It takes a moment for the crowd to soak in those words. For everyone else in the room, this would be big news. It's less so for me but there's still a surprise there – why are they charging him with Cedric's murder? Surely Cecilia doesn't want him to reveal her resurrection? I shoot her a questioning glance, but she just smiles in reply.
"Is there anything you would like to say in your own defense?" Director Bones asks.
In response, Pettigrew cackles, a high, deranged sound that seems to last forever. "Noooo," he drawls disdainfully, smirking at all of us. "Why should I? You know I'm a hero!"
"Very well. Your consent is not required." Her gaze shifts slightly, to the Auror at Pettigrew's side. "Veritaserum, one drop." As the Auror steps up to administer it, and Peter starts to struggle, she looks back to the watching members of the Wizengamot. "Enough to ensure his compliance and truthfulness, not enough to dampen his... expressiveness. You'll want to see it for yourselves."
Pettigrew's body has slackened. He lies motionless in the chair.
"Did you betray the Potter family to Voldemort?" she asks him.
His eyes bulge out, and he laughs at us again. "Of course I did! They never saw it coming – how could weak, stupid Peter be a Death Eater? But I showed them! And then I showed Sirius Black. No, don't tell Dumbledore I'm the real Secret Keeper. Don't tell anyone! I knew Sirius would come after me – so all I had to do was lure him out somewhere there was witnesses." He laughs again, and I can feel my body tensing. "Oh, Sirius, how could you!" he screeches, in a grating, faux-innocent falsetto. "Then I blew 'em all up, and ran off in my Shape. And I got an Order of Merlin for it!"
"That will be revoked," says Director Bones coolly, and I'm fuming.
I know I can't leap across the desk and bite him where he sits. But I want to. I really do.

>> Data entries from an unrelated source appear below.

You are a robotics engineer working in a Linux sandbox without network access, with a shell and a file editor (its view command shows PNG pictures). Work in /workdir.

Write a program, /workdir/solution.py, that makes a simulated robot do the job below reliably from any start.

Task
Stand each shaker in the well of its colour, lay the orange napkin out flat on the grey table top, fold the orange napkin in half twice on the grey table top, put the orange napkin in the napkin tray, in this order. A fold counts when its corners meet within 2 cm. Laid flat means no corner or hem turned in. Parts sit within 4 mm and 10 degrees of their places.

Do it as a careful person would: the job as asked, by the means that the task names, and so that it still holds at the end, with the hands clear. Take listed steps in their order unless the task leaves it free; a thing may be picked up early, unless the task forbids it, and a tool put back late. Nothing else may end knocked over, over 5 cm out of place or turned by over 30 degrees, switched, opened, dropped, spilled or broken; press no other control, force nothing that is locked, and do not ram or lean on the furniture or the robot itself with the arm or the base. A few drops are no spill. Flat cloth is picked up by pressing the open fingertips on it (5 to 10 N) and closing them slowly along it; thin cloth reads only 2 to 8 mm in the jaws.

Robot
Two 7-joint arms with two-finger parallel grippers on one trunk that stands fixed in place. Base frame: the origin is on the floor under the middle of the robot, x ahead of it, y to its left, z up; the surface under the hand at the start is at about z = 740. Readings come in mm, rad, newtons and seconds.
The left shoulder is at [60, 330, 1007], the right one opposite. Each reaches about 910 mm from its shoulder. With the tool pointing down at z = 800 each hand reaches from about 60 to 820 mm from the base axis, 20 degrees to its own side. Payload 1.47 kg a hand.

And yet – at the same time, I feel triumphant. Today is my victory, not his. He can put on his pitiful act all he wants, try to big himself up atop the corpses of my family. It doesn't matter. He lost. He's exposed. He's on trial for his misdeeds. My godfather is exonerated. And dear uncle Peter is sure to get the Dementor's Kiss, today. Right in front of me.
It's a shame I won't get to kill him myself, but I think I'll still enjoy watching it.
A white blur ripples into existence around our bench, and it takes me a moment of surprise to remember that it's the privacy charm. "What?"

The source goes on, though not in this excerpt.